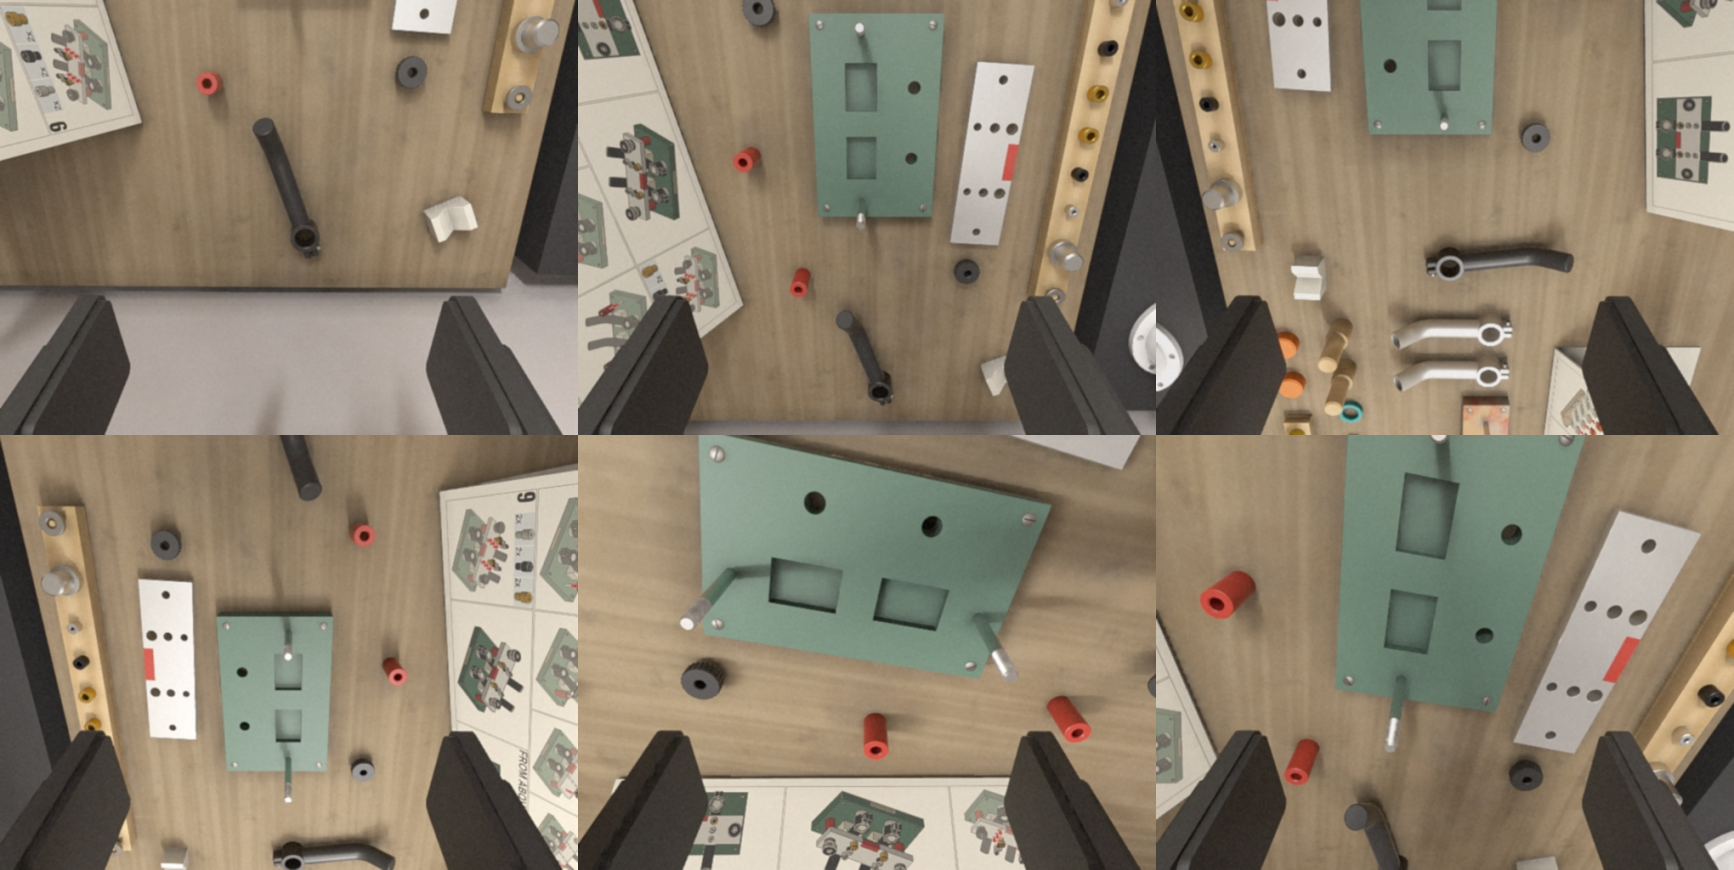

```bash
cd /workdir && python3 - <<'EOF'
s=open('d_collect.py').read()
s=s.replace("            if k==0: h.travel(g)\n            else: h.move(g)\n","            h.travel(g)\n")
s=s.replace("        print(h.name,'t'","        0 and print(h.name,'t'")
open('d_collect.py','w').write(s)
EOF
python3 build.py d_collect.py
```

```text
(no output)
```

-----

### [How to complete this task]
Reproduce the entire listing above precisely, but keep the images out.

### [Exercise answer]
```bash
cd /workdir && python3 - <<'EOF'
s=open('d_collect.py').read()
s=s.replace("            if k==0: h.travel(g)\n            else: h.move(g)\n","            h.travel(g)\n")
s=s.replace("        print(h.name,'t'","        0 and print(h.name,'t'")
open('d_collect.py','w').write(s)
EOF
python3 build.py d_collect.py
```

```text
(no output)
```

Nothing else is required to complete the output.